Читаем Тебя все ждут полностью

Утром шестнадцатого декабря меня разбудил вой циркулярной пилы. Стучали, бухали чем-то тяжёлым, стены гудели и сотрясались. За окном неразборчиво перелаивались голоса, и внутри дома плавал какой-то гул, будто эхо команд на военном параде.

Камердинера не было. Обычно, проснувшись, я сразу видел перед собой глумливую физиономию, а в этот раз пришлось несколько минут ждать, я даже забеспокоился. Наконец прибежал, непохожий на себя, какой-то вздёрнутый, суетливый: когда перетаскивал меня из постели в кожаный драндулет, зацепил и немного порвал рубашку.

Протиснул кресло в дверь ванной, склонился и заглянул мне в глаза:

– Прикажете затворить дверку?

Раньше не спрашивал никогда.

– Разумеется.

Закрыл дверь, вернулся ко мне, обхватил железными ручищами, пересадил из коляски на «трон». И этого тоже он никогда раньше не делал: когда дверь в ванную была закрыта, я передвигался самостоятельно. Теперь, задним числом, понимаю: Семён боялся, что и в уборной есть камеры, но не знал, где эти камеры установлены, и старался на всякий случай закрыть обзор. Я почувствовал, как он всунул мне в руку сложенный в несколько раз листочек бумаги.

– Осторожненько, ваше сиятельство. – И повторил со значением: – Осторожненько…

Установил ширму как можно ближе ко мне, почти вплотную огородил меня этими створками. Вышел.

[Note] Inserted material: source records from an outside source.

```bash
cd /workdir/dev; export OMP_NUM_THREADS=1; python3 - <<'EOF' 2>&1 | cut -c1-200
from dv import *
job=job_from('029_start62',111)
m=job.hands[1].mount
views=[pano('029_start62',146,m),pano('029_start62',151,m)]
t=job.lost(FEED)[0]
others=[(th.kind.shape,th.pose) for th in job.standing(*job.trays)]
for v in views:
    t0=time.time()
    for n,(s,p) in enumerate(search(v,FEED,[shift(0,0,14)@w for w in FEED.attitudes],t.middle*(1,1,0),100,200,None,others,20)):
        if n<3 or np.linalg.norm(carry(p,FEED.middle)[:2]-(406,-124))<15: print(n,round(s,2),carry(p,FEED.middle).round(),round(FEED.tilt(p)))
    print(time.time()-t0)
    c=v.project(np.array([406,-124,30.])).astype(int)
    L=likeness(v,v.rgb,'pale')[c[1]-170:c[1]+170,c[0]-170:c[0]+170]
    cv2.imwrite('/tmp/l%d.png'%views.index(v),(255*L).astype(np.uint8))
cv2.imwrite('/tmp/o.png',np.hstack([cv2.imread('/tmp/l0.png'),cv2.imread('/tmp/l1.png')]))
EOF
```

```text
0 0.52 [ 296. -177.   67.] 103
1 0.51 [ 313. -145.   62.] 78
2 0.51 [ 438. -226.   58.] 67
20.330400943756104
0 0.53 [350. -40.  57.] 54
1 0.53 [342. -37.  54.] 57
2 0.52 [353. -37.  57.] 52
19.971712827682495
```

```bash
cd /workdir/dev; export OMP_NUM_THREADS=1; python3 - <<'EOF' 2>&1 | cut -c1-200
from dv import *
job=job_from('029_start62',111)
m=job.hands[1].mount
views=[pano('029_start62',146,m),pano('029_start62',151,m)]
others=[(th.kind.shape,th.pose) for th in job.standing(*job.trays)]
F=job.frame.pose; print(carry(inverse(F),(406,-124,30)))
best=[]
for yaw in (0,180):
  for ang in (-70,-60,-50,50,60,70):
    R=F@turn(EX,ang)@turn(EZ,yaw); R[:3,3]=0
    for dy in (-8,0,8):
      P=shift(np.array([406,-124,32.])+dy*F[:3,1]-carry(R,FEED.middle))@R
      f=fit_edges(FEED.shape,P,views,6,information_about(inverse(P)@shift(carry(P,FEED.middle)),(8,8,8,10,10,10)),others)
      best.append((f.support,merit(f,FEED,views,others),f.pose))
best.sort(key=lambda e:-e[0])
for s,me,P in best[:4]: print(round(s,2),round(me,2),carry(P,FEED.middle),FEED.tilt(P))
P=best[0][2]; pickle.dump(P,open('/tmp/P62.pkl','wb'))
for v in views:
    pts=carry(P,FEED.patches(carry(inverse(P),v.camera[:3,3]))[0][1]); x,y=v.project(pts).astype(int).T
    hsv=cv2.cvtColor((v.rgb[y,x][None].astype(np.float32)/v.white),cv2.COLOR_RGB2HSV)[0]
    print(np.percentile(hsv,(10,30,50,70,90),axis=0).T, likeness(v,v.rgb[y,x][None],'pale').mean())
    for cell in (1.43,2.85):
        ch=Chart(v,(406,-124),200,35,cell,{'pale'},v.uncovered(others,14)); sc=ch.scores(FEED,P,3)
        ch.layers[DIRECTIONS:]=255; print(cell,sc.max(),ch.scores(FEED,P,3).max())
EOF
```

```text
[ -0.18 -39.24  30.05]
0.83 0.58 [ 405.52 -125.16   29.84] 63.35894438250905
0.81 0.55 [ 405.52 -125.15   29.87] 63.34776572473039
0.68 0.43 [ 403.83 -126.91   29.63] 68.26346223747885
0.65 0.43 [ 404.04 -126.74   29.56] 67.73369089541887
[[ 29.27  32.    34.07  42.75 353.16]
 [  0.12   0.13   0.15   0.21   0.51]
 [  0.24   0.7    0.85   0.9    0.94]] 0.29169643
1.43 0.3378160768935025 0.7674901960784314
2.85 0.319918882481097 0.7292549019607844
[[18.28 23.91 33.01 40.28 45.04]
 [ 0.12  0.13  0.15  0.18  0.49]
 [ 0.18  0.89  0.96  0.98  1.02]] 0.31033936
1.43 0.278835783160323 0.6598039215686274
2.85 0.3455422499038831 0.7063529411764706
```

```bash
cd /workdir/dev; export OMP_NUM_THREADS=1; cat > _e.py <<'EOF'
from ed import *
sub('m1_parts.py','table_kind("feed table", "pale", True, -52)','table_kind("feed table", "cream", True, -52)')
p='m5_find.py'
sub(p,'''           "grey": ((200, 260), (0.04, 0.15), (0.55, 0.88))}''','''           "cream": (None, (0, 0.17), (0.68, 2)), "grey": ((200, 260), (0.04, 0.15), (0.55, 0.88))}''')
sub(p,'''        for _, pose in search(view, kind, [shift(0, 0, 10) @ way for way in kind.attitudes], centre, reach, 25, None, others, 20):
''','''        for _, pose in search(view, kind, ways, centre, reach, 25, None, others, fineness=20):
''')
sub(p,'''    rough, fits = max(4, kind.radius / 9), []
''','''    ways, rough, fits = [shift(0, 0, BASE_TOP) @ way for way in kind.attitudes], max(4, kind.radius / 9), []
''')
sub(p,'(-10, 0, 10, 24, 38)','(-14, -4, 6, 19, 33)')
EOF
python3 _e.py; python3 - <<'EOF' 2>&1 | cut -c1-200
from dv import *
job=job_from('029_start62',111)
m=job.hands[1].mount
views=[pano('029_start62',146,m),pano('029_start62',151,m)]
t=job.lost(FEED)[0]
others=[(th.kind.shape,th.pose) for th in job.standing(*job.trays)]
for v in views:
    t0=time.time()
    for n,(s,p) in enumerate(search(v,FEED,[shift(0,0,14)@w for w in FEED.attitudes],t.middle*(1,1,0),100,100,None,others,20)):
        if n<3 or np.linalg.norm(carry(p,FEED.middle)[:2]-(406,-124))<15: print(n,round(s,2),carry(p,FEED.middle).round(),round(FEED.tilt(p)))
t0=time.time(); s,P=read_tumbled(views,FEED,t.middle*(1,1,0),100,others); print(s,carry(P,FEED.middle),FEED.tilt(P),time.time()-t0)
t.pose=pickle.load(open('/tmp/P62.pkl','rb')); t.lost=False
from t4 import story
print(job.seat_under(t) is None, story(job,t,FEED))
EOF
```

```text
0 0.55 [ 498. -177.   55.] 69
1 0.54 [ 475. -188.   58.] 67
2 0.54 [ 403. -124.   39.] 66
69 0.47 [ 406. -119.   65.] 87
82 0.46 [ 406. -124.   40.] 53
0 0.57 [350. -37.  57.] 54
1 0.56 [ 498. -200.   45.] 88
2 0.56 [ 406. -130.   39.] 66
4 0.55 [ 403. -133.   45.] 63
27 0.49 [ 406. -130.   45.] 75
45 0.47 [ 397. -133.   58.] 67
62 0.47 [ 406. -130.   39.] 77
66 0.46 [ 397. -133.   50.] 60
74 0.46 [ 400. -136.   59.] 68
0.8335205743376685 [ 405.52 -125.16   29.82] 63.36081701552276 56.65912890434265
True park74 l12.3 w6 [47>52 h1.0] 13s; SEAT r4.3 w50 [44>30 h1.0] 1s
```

Стараясь не шуршать, я развернул листочек.

Сегодня вечером попросите сделать ванную!!!

Есть ВАЖНАЯ информация.

Вернулось щекотное подростковое ощущение, как в самый первый вечер на лестнице – когда Семён хлебал запрещённое пиво, а я заполнял паузы болтовнёй: чувство, что мы заодно, мы соучастники, и страшновато немного, и радостно… Я смял листочек. Куда же его девать? Карманов в рубашке нет…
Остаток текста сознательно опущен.